1 to 6 show a first embodiment of the present invention, in which FIG. 1 is a cross-sectional view showing the overall schematic structure of a magnetic actuator, FIG. 2 is an enlarged cross-sectional view of the main parts thereof, and FIG. Figure 4, which is a cross-sectional view along line ■-■ in Figure 2, is IV in Figure 2.
5 (a) and (b) are detailed views of the first magnet on the driver side, and FIG. 6 (a) and (b)
is a detailed view of the first magnet on the moving body side. 7 to 10 show a second embodiment of the present invention, in which FIG. 7 is a perspective view showing the entire conveying device, FIG. 8 is a front sectional view thereof, and FIG. 9 is a side sectional view. FIG. 10 is a plan sectional view. Further, FIG. 1I is a sectional view showing an example of a conventional lifting device. A... Lifting device, B... Base, 1...

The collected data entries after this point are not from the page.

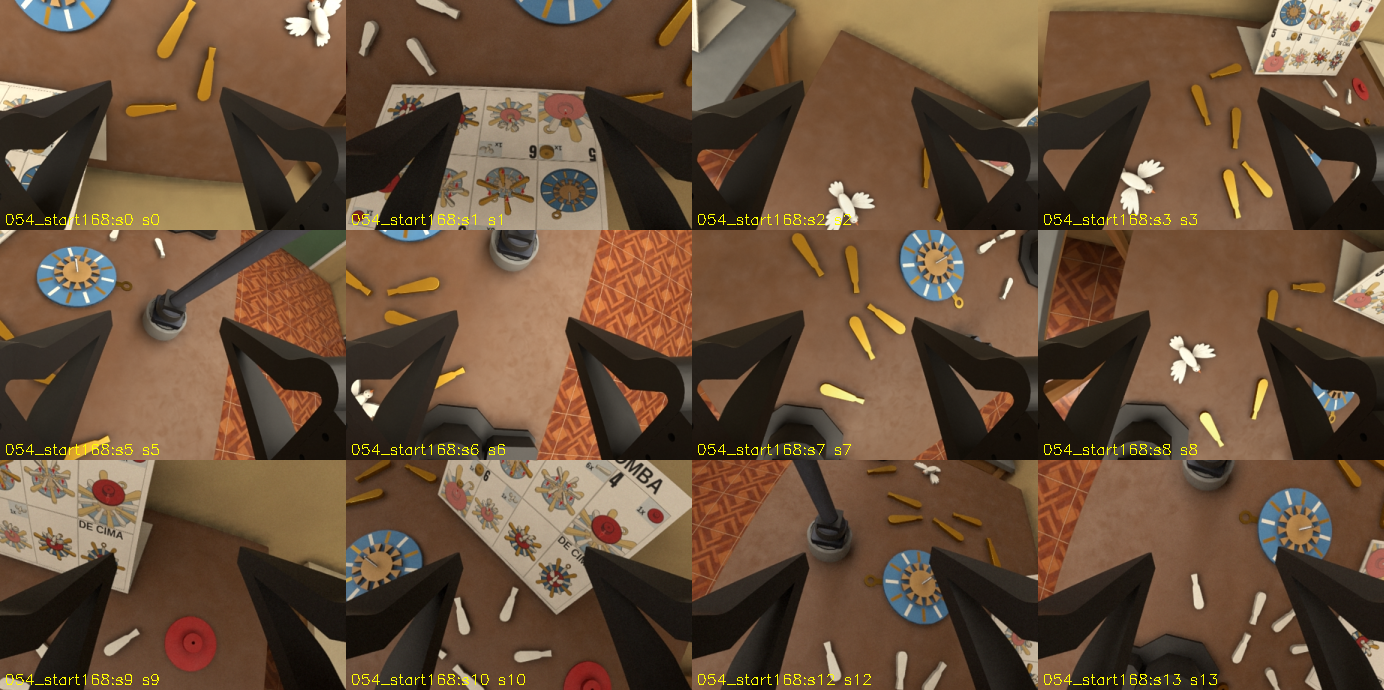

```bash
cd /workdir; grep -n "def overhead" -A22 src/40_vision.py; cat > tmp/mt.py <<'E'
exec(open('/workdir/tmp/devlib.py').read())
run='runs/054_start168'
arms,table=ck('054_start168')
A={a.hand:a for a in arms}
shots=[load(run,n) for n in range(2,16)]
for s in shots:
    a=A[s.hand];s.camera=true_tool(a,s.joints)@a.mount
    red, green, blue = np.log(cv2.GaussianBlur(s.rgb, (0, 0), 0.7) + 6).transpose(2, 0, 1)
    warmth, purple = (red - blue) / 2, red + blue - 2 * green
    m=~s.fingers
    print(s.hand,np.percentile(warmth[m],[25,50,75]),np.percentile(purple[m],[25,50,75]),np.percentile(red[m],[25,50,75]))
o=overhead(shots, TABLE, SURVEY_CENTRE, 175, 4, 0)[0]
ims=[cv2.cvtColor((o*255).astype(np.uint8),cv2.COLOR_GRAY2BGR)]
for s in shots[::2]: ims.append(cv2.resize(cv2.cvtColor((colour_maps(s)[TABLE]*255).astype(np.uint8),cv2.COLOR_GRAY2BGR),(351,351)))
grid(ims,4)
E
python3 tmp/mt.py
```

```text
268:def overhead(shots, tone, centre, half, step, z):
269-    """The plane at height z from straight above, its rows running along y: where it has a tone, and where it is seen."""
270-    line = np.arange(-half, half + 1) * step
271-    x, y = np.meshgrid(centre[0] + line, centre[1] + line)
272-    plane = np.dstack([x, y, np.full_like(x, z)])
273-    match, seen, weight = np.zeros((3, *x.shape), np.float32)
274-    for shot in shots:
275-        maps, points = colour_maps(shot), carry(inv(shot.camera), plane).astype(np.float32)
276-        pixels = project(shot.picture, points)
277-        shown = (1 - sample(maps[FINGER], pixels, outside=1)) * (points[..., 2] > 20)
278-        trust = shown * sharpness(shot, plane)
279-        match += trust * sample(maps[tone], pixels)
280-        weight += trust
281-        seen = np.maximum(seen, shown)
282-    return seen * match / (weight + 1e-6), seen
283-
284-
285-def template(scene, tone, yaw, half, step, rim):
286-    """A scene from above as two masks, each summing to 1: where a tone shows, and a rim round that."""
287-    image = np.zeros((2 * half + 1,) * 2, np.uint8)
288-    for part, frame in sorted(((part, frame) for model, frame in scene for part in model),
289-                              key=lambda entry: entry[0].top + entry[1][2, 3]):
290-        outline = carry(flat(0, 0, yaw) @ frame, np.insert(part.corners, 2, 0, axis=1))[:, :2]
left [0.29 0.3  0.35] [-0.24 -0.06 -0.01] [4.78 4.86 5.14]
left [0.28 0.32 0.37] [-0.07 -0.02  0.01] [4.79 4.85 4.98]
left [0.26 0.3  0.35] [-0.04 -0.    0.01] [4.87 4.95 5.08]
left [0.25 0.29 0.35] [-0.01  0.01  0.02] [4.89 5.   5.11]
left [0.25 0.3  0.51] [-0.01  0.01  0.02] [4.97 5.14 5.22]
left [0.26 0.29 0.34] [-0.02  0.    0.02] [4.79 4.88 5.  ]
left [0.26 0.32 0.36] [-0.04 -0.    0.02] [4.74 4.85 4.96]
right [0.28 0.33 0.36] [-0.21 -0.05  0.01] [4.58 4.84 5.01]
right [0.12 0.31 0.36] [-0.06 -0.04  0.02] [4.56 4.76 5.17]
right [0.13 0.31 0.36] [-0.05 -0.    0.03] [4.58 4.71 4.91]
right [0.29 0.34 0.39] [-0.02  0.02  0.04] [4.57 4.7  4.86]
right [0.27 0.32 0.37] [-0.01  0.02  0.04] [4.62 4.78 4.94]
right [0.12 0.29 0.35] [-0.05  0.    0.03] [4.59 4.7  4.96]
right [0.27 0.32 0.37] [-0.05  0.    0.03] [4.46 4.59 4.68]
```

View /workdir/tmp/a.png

... Cylinder (cylindrical body), 5 ... Ball screw mechanism (drive source), 8 ...
...Driver, 9.14...First magnet, 10, l 5...Second magnet, I2...
- Moving object, I8...Gap. Applicant Ishikawajima Harima Heavy Industries Co., Ltd. Figure 2 Figure 6 (.) 1.4a Figure 6 (1)) Figure 5 (a) Figure 5 (b) Figure 10 Figure 11

Claims (1)

[Claims] A drive body disposed inside the cylinder and moved in the axial direction of the cylinder by a drive source, and a drive body disposed outside the cylinder with a gap between the outer surface of the cylinder and driven by the drive body. and a movable body that moves in the axial direction of the cylindrical body, and the drive body and the movable body are provided with a pair of first magnets that cause the movable body to follow the drive body by mutual repulsive force. A magnetic actuator comprising a pair of second magnets that secure the gap between the movable body and the cylindrical body by repelling or attracting each other.